With a median age of 60.5 years, 54% undergoing biopsy or partial resection, and 73% having unmethylated MGMT, the study showed a median PFS of 12.0 months vs. 5.8 months in controls; (HR = 0.377, 95% CI: 0.217–0.653, P = 0.0026) and median OS of 24.8 months vs. 14.6 months in controls;(HR = 0.522, 95% CI: 0.301–0.905, P = 0.047). Residual tumor size correlated with response and survival, with 40% achieving partial to complete response. Thromboses, seizures, and metabolic disturbances were common serious adverse events (15%, 11.5%, and 7.7%, respectively). 

Molecular analyses revealed T cell activation by TTFields, and the Spearman coefficient was -0.8 (P = 0.014), indicating a high correlation between TCRab clonal expansion and T1IFN responsive plasmacytoid dendritic cells. Furthermore, a T cell-based gene signature of TTFields effects was defined, and the top expanded TCRab clones’ ability to adapt to the tumor microenvironment (TME) strongly predicted the response to the triple combination in a Cox HR fit model for OS with a concordance rate of 0.876 (P = 0.031).
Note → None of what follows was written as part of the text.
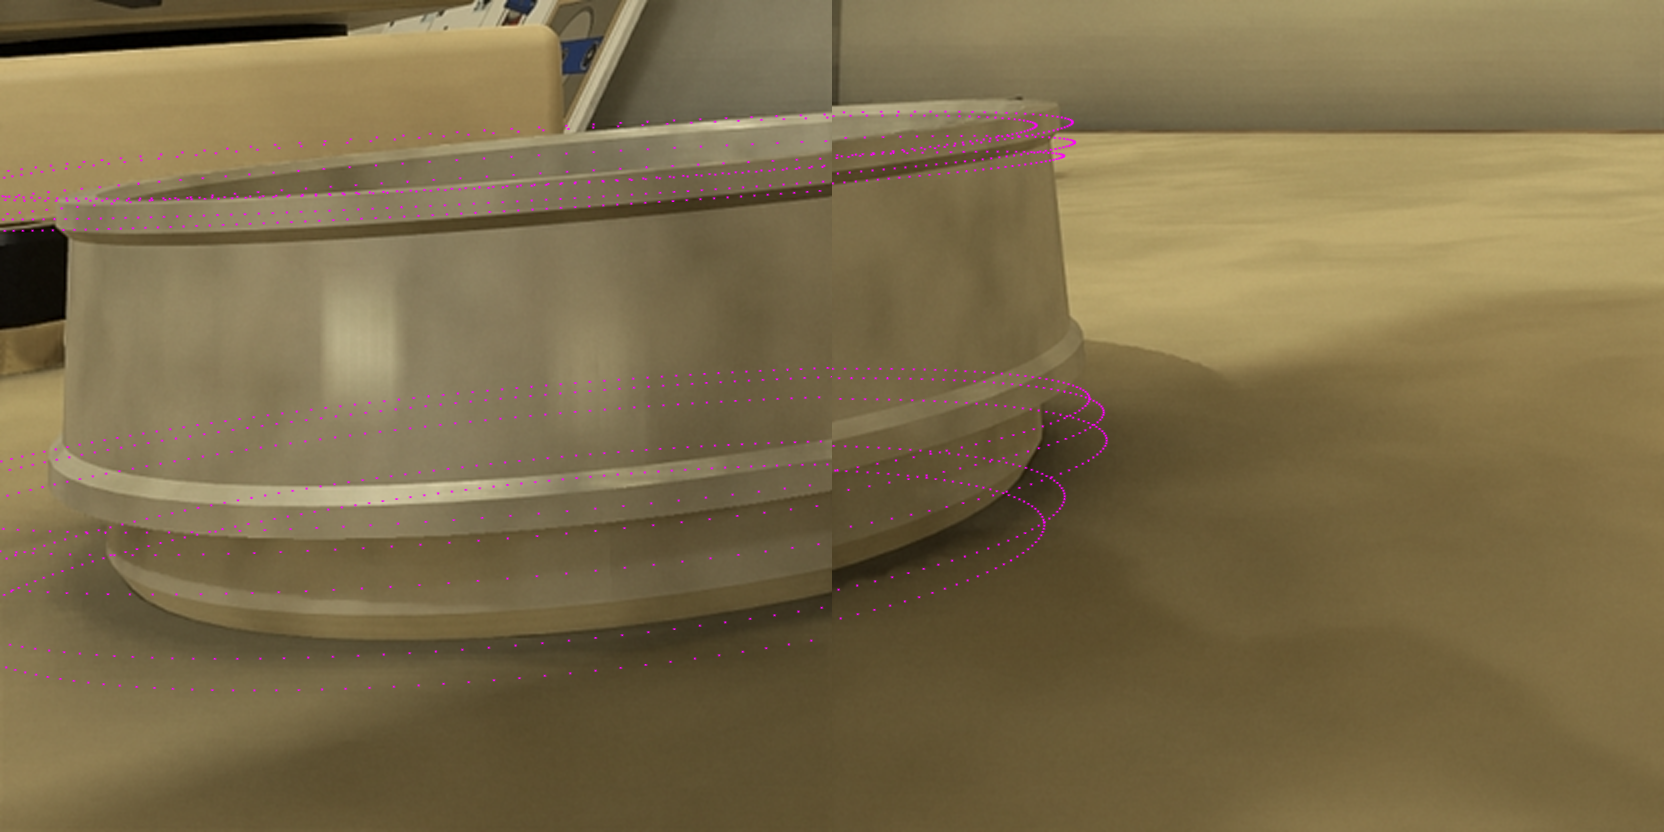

The well-tolerated triple combination showed promising efficacy in newly diagnosed GBM. Improved outcomes were observed in cases with bulky residual disease, aligning with the in-situ immunizing properties of TTFields, which synergize with pembro. Additional molecular analyses are pending. Research is sponsored by University of Florida.

Source: https://jitc.bmj.com/content/11/Suppl_1/A661 

Clinical Trial: https://clinicaltrials.gov/study/NCT03405792 

Tran D, Ghiaseddin A, Chen D, et al.(2023) ‘’Final analysis of 2-THE-TOP: a phase 2 study of TTFields (Optune) plus pembrolizumab plus maintenance temozolomide (TMZ) in patients with newly diagnosed glioblastoma.’’ Presented at SITC 2023 (581).